Dumbeldore ferma la porte derrière lui. Apres quelques minutes, Tom regarda à la fenêtre pour voir Dumbeldore sur le porche avec Mme. Cole. Dumbeldore leva les yeux, lui sourit puis se détourna marchant vers une ruelle de l'autre cote de la rue.
Tom attendit de le perdre de vue avant de laisser un sourire glisser sur ses lèvres. Tout marchait comme prévu.
OoOoO
-Alors ?
Lillian et Tom s'était retrouvé dans le coin lecture de la bibliothèque comme à leur habitude le lendemain de la rencontre avec Dumbeldore.
-Ca à marcher, il ne sait pas méfier une seule fois. D'ailleurs ses yeux pétillaient, un peu comme tes yeux quand ils brillent.
-Hum, hum, ça ne m'étonne pas de lui ! On raconte qu'il est très puissant tu sais ? Mais je me demande s'il le fait exprès…
-Ce n'est pas important ca Lillian. L'important est qu'il ne soit pas méfié donc personne ne doutera de ma bonne foi à Poudlard.
-Oui oui, d'accord si tu le dis mais si tu finis a Serpentard- ce que je ne doute pas que tu feras, ajouta Lillian devant le regard de son ami, il se méfiera surement.
-Hum, ça peut s'arranger avec un comportement exemplaire ne t'inquiète pas.
-Si tu le dis Tom. Si tu le dis.
A cet instant, William, le père de Lillian, pénétra dans la pièce. Il se dirigea vers eux avant de prendre la parole.
-Les garçons, entonna-t-il, Shaula et moi avons pensez que puisque vous avez tout les deux reçu vous lettres de Poudlard, nous pourrions aller a Près-au-lard demain ? Qu'en pensez-vous ?
-Mon planning est totalement vide, vous savez, dit Tom. On aurait pu parti maintenant que je n'aurais eu aucune objection.
-Pareille pour moi, fit Lillian. Enfin pour les trois prochains jours mais ça le savais déjà.
-Bien, bien donc nous partons demain. Et Lillian, ta mère a prévu de t'acheter de nouvelle robe en plus de ton uniforme.
Lillian soupira à ses mots.
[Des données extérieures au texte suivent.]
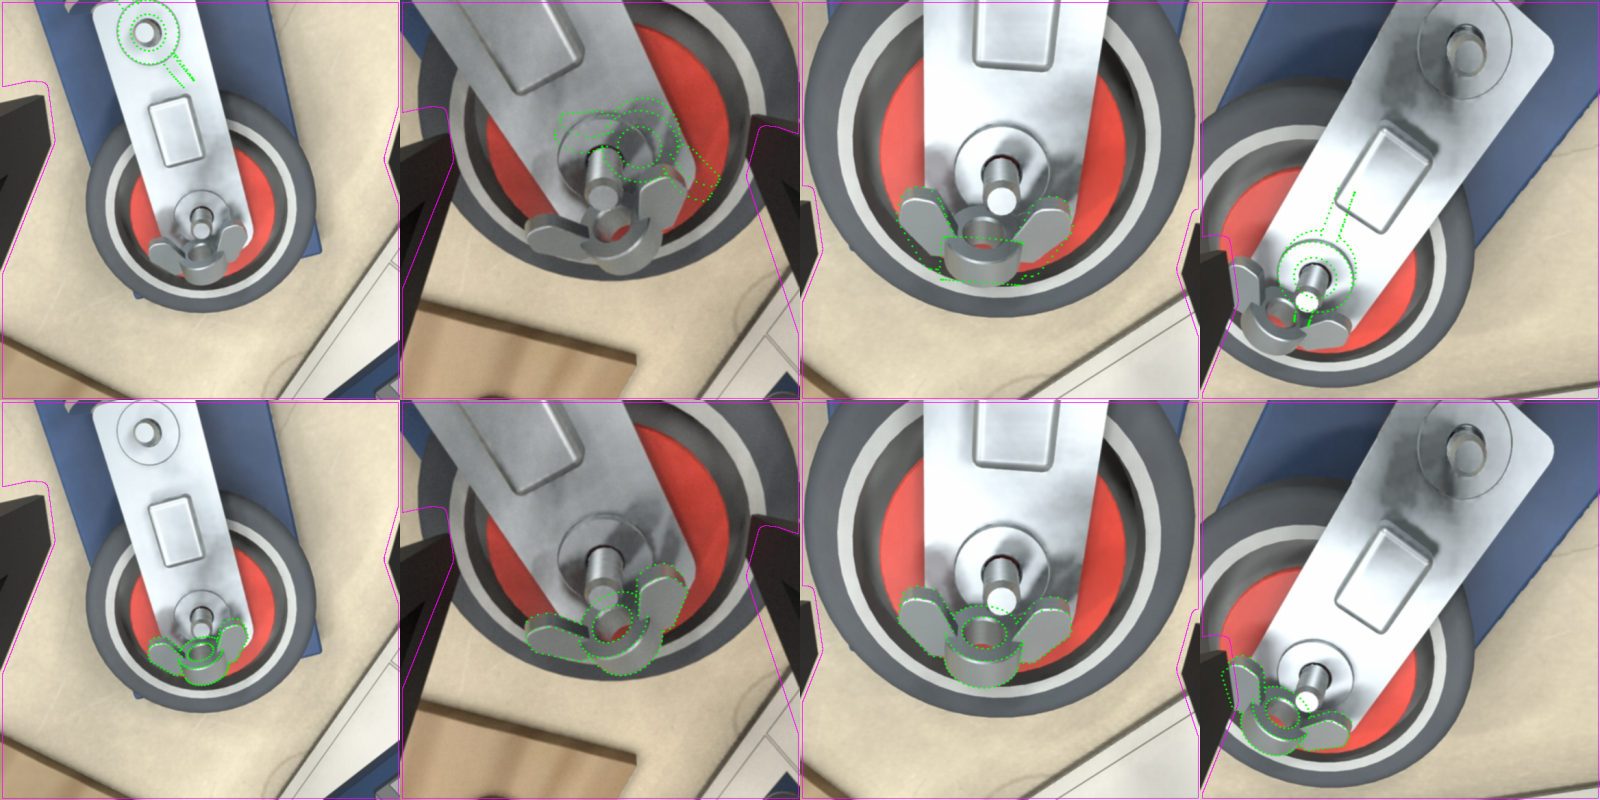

Sa mère toujours un prétexte pour lui acheter de nouvelle robe mais il y était habituer depuis longtemps, il était son fils après tout. Tom au mot de William grimaça. Il plaignait son amis mais il y était habitué, lui ne survivrait pas au métier qu'était celui de faire partie de la famille de Shaula Jones. Il avait eu de la chance…
-Oh Tom, elle en profitera surement pour refaire ta garde-robe.
…Ou pas. Il soupira déclenchant le rire des deux Jones. Etre le meilleur ami de son fils ne sauvait pas de grand-chose apparemment.